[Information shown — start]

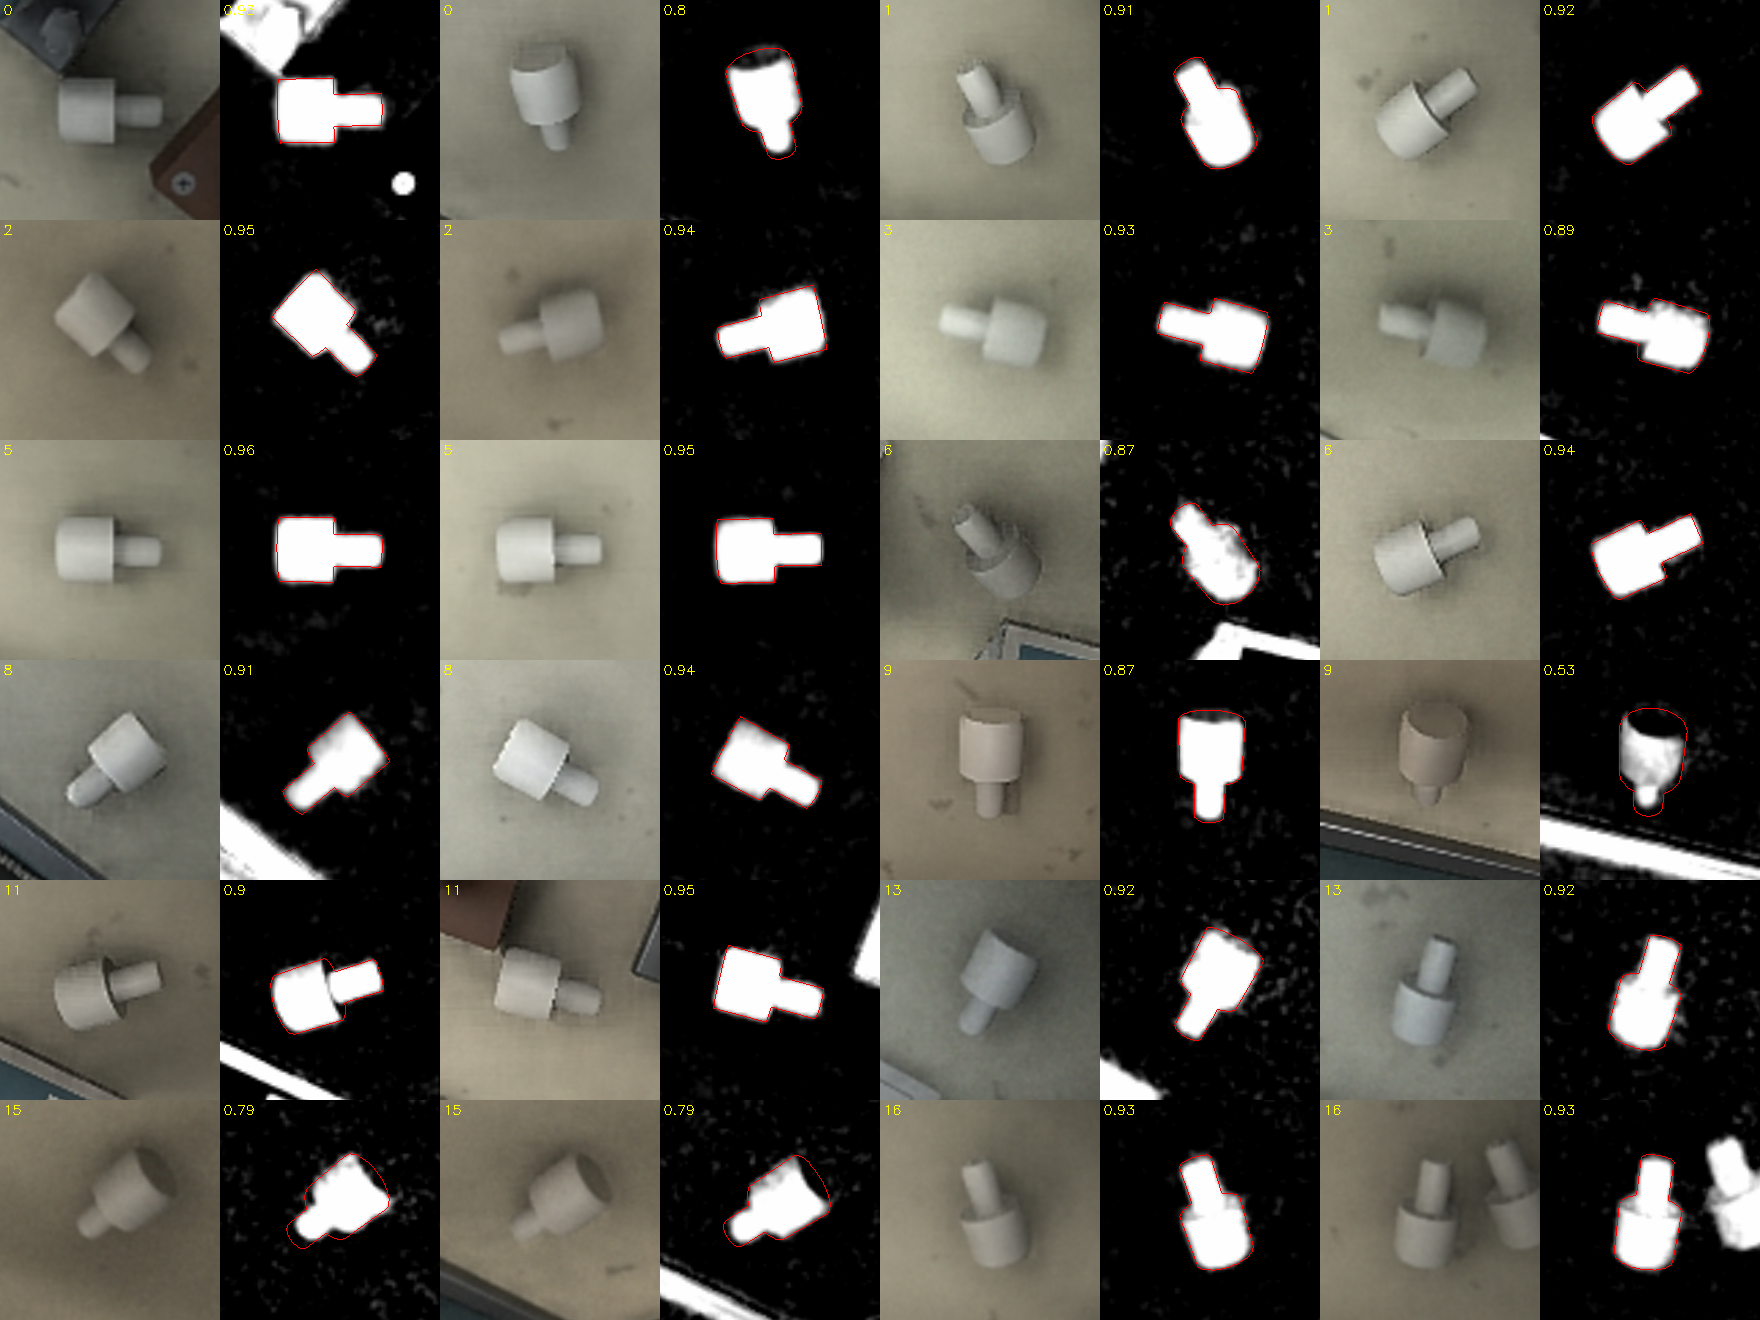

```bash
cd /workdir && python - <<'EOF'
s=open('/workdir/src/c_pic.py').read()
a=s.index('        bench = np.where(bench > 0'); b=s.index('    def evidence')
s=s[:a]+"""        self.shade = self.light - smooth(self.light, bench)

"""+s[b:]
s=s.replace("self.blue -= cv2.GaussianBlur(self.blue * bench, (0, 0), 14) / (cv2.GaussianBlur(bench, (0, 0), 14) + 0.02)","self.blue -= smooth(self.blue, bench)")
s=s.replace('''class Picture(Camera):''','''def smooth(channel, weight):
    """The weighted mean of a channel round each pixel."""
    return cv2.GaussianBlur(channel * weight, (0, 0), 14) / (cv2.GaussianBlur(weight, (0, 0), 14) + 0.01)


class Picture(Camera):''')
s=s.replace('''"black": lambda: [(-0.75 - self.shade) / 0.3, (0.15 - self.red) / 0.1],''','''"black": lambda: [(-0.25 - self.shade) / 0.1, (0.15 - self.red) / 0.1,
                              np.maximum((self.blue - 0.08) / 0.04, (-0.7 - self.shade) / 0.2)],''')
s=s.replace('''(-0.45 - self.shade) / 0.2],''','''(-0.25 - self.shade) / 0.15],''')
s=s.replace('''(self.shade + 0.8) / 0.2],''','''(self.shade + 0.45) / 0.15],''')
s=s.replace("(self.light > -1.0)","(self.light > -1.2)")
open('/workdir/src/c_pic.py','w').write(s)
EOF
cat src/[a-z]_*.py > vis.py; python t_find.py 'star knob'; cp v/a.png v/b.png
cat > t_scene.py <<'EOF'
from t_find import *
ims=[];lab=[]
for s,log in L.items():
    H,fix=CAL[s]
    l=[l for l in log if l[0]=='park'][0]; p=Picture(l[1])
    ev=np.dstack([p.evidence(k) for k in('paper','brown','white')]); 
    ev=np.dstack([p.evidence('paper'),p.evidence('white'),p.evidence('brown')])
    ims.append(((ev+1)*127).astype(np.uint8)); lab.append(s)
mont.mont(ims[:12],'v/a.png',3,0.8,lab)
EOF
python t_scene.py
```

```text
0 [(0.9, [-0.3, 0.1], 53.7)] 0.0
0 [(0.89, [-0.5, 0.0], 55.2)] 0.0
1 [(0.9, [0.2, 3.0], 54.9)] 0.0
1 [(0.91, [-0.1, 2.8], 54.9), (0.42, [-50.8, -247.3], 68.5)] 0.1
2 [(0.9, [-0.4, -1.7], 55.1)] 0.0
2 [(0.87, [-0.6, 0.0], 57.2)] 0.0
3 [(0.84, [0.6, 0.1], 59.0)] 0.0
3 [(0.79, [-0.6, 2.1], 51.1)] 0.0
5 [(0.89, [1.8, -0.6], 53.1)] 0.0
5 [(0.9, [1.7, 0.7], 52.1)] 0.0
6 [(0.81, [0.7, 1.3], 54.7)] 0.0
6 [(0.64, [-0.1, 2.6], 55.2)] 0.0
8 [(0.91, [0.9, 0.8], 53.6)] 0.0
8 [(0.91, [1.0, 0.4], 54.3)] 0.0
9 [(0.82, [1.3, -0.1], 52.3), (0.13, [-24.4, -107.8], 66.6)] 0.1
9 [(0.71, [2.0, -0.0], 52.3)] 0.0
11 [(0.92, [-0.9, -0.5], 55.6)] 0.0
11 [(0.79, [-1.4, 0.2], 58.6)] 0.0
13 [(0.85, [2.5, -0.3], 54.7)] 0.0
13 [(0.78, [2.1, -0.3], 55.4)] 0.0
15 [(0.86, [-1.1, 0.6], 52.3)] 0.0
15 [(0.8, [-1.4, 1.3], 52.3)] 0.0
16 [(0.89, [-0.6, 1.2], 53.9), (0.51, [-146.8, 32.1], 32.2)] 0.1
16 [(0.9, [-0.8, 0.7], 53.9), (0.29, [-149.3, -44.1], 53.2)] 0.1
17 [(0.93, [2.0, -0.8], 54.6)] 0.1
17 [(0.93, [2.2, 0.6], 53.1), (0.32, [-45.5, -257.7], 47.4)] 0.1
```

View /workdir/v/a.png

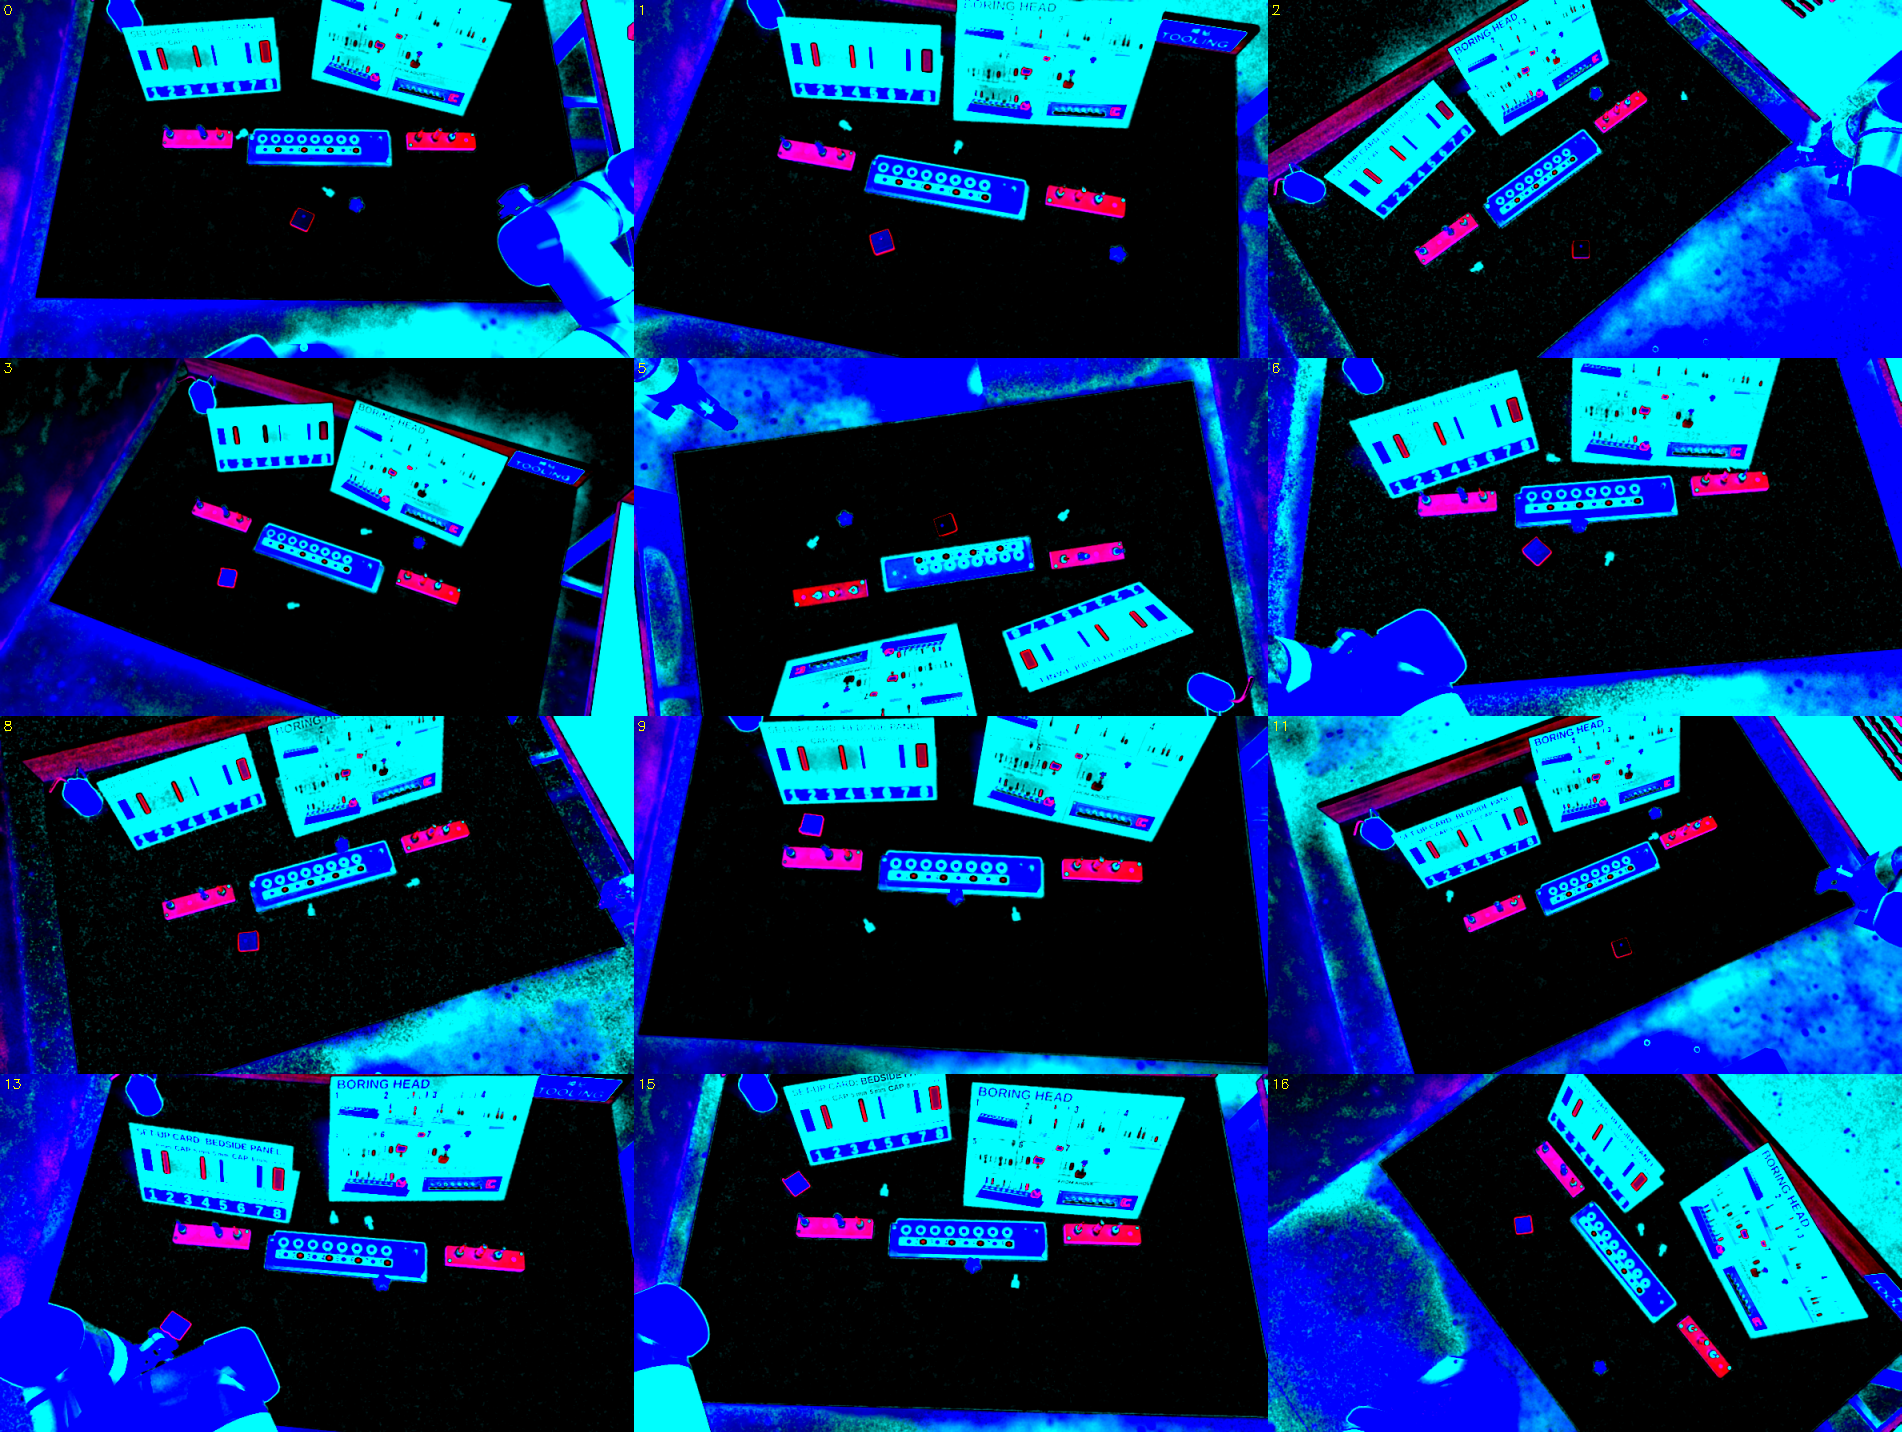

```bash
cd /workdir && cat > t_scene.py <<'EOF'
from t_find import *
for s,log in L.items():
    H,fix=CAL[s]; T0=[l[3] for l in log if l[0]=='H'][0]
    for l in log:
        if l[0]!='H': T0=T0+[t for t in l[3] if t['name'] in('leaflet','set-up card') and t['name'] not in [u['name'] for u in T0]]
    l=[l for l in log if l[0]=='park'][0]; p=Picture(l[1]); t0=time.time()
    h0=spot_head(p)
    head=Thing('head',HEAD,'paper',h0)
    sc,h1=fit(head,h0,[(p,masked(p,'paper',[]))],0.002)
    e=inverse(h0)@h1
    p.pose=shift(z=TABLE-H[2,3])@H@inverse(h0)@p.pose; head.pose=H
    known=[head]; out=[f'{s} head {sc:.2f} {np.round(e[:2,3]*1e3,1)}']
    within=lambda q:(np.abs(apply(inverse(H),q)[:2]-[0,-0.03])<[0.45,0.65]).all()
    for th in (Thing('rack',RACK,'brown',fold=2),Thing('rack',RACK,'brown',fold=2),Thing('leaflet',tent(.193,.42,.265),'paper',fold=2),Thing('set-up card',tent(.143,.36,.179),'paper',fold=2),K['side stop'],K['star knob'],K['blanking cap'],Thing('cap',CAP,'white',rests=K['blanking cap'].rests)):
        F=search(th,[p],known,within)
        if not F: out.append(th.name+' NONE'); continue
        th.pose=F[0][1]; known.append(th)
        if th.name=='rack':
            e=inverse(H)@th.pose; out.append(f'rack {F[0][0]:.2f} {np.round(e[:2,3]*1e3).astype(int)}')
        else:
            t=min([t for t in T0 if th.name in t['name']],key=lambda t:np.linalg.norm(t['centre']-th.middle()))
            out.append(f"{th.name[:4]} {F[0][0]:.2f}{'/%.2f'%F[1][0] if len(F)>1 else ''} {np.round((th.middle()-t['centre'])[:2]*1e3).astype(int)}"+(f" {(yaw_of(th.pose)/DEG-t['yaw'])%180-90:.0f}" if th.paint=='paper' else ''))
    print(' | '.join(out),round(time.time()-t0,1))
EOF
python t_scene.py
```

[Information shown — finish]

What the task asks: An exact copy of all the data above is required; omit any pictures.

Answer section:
```bash
cd /workdir && python - <<'EOF'
s=open('/workdir/src/c_pic.py').read()
a=s.index('        bench = np.where(bench > 0'); b=s.index('    def evidence')
s=s[:a]+"""        self.shade = self.light - smooth(self.light, bench)

"""+s[b:]
s=s.replace("self.blue -= cv2.GaussianBlur(self.blue * bench, (0, 0), 14) / (cv2.GaussianBlur(bench, (0, 0), 14) + 0.02)","self.blue -= smooth(self.blue, bench)")
s=s.replace('''class Picture(Camera):''','''def smooth(channel, weight):
    """The weighted mean of a channel round each pixel."""
    return cv2.GaussianBlur(channel * weight, (0, 0), 14) / (cv2.GaussianBlur(weight, (0, 0), 14) + 0.01)


class Picture(Camera):''')
s=s.replace('''"black": lambda: [(-0.75 - self.shade) / 0.3, (0.15 - self.red) / 0.1],''','''"black": lambda: [(-0.25 - self.shade) / 0.1, (0.15 - self.red) / 0.1,
                              np.maximum((self.blue - 0.08) / 0.04, (-0.7 - self.shade) / 0.2)],''')
s=s.replace('''(-0.45 - self.shade) / 0.2],''','''(-0.25 - self.shade) / 0.15],''')
s=s.replace('''(self.shade + 0.8) / 0.2],''','''(self.shade + 0.45) / 0.15],''')
s=s.replace("(self.light > -1.0)","(self.light > -1.2)")
open('/workdir/src/c_pic.py','w').write(s)
EOF
cat src/[a-z]_*.py > vis.py; python t_find.py 'star knob'; cp v/a.png v/b.png
cat > t_scene.py <<'EOF'
from t_find import *
ims=[];lab=[]
for s,log in L.items():
    H,fix=CAL[s]
    l=[l for l in log if l[0]=='park'][0]; p=Picture(l[1])
    ev=np.dstack([p.evidence(k) for k in('paper','brown','white')]); 
    ev=np.dstack([p.evidence('paper'),p.evidence('white'),p.evidence('brown')])
    ims.append(((ev+1)*127).astype(np.uint8)); lab.append(s)
mont.mont(ims[:12],'v/a.png',3,0.8,lab)
EOF
python t_scene.py
```

```text
0 [(0.9, [-0.3, 0.1], 53.7)] 0.0
0 [(0.89, [-0.5, 0.0], 55.2)] 0.0
1 [(0.9, [0.2, 3.0], 54.9)] 0.0
1 [(0.91, [-0.1, 2.8], 54.9), (0.42, [-50.8, -247.3], 68.5)] 0.1
2 [(0.9, [-0.4, -1.7], 55.1)] 0.0
2 [(0.87, [-0.6, 0.0], 57.2)] 0.0
3 [(0.84, [0.6, 0.1], 59.0)] 0.0
3 [(0.79, [-0.6, 2.1], 51.1)] 0.0
5 [(0.89, [1.8, -0.6], 53.1)] 0.0
5 [(0.9, [1.7, 0.7], 52.1)] 0.0
6 [(0.81, [0.7, 1.3], 54.7)] 0.0
6 [(0.64, [-0.1, 2.6], 55.2)] 0.0
8 [(0.91, [0.9, 0.8], 53.6)] 0.0
8 [(0.91, [1.0, 0.4], 54.3)] 0.0
9 [(0.82, [1.3, -0.1], 52.3), (0.13, [-24.4, -107.8], 66.6)] 0.1
9 [(0.71, [2.0, -0.0], 52.3)] 0.0
11 [(0.92, [-0.9, -0.5], 55.6)] 0.0
11 [(0.79, [-1.4, 0.2], 58.6)] 0.0
13 [(0.85, [2.5, -0.3], 54.7)] 0.0
13 [(0.78, [2.1, -0.3], 55.4)] 0.0
15 [(0.86, [-1.1, 0.6], 52.3)] 0.0
15 [(0.8, [-1.4, 1.3], 52.3)] 0.0
16 [(0.89, [-0.6, 1.2], 53.9), (0.51, [-146.8, 32.1], 32.2)] 0.1
16 [(0.9, [-0.8, 0.7], 53.9), (0.29, [-149.3, -44.1], 53.2)] 0.1
17 [(0.93, [2.0, -0.8], 54.6)] 0.1
17 [(0.93, [2.2, 0.6], 53.1), (0.32, [-45.5, -257.7], 47.4)] 0.1
```

View /workdir/v/a.png


```bash
cd /workdir && cat > t_scene.py <<'EOF'
from t_find import *
for s,log in L.items():
    H,fix=CAL[s]; T0=[l[3] for l in log if l[0]=='H'][0]
    for l in log:
        if l[0]!='H': T0=T0+[t for t in l[3] if t['name'] in('leaflet','set-up card') and t['name'] not in [u['name'] for u in T0]]
    l=[l for l in log if l[0]=='park'][0]; p=Picture(l[1]); t0=time.time()
    h0=spot_head(p)
    head=Thing('head',HEAD,'paper',h0)
    sc,h1=fit(head,h0,[(p,masked(p,'paper',[]))],0.002)
    e=inverse(h0)@h1
    p.pose=shift(z=TABLE-H[2,3])@H@inverse(h0)@p.pose; head.pose=H
    known=[head]; out=[f'{s} head {sc:.2f} {np.round(e[:2,3]*1e3,1)}']
    within=lambda q:(np.abs(apply(inverse(H),q)[:2]-[0,-0.03])<[0.45,0.65]).all()
    for th in (Thing('rack',RACK,'brown',fold=2),Thing('rack',RACK,'brown',fold=2),Thing('leaflet',tent(.193,.42,.265),'paper',fold=2),Thing('set-up card',tent(.143,.36,.179),'paper',fold=2),K['side stop'],K['star knob'],K['blanking cap'],Thing('cap',CAP,'white',rests=K['blanking cap'].rests)):
        F=search(th,[p],known,within)
        if not F: out.append(th.name+' NONE'); continue
        th.pose=F[0][1]; known.append(th)
        if th.name=='rack':
            e=inverse(H)@th.pose; out.append(f'rack {F[0][0]:.2f} {np.round(e[:2,3]*1e3).astype(int)}')
        else:
            t=min([t for t in T0 if th.name in t['name']],key=lambda t:np.linalg.norm(t['centre']-th.middle()))
            out.append(f"{th.name[:4]} {F[0][0]:.2f}{'/%.2f'%F[1][0] if len(F)>1 else ''} {np.round((th.middle()-t['centre'])[:2]*1e3).astype(int)}"+(f" {(yaw_of(th.pose)/DEG-t['yaw'])%180-90:.0f}" if th.paint=='paper' else ''))
    print(' | '.join(out),round(time.time()-t0,1))
EOF
python t_scene.py
```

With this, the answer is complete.